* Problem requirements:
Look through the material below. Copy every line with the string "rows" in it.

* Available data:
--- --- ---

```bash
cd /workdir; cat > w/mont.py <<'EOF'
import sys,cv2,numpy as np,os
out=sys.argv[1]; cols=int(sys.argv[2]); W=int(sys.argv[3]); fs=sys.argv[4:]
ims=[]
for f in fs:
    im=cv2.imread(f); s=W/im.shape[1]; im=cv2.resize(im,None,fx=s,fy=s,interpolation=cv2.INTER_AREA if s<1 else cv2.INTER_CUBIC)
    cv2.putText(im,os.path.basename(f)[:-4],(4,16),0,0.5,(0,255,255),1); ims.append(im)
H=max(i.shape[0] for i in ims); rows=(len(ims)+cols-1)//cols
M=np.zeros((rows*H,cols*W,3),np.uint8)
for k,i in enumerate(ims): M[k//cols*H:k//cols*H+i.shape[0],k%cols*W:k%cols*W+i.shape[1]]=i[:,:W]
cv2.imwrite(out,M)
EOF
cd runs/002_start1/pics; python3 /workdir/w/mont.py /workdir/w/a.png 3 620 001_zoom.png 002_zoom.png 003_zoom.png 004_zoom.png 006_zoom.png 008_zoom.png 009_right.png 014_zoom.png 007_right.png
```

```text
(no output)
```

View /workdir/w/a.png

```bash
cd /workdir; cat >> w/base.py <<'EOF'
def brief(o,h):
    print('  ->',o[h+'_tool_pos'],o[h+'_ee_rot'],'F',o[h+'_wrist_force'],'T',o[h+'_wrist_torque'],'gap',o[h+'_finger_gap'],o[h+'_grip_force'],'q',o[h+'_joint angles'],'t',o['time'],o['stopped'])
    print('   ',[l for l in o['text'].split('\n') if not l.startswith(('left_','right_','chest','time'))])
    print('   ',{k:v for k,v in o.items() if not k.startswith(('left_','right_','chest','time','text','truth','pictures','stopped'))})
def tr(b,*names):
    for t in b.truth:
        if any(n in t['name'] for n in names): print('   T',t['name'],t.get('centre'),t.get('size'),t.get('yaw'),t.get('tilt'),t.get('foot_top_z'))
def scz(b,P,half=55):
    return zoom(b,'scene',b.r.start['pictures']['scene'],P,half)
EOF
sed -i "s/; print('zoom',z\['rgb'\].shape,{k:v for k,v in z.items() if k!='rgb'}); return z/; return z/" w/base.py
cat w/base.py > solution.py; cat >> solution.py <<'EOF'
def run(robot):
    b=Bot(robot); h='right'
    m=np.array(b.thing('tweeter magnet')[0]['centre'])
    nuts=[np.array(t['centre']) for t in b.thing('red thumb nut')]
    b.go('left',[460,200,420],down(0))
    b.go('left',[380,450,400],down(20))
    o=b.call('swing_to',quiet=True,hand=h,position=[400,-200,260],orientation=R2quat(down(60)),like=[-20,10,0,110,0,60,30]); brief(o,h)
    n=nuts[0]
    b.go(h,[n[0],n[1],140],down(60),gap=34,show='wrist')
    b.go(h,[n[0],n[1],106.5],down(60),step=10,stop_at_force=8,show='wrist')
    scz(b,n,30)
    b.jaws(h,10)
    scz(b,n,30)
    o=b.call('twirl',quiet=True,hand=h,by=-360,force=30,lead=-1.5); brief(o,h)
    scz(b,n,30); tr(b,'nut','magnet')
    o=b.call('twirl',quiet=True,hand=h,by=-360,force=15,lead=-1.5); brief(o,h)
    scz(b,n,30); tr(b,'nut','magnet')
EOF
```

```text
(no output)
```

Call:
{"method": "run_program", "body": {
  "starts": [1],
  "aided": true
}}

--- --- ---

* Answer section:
H=max(i.shape[0] for i in ims); rows=(len(ims)+cols-1)//cols
M=np.zeros((rows*H,cols*W,3),np.uint8)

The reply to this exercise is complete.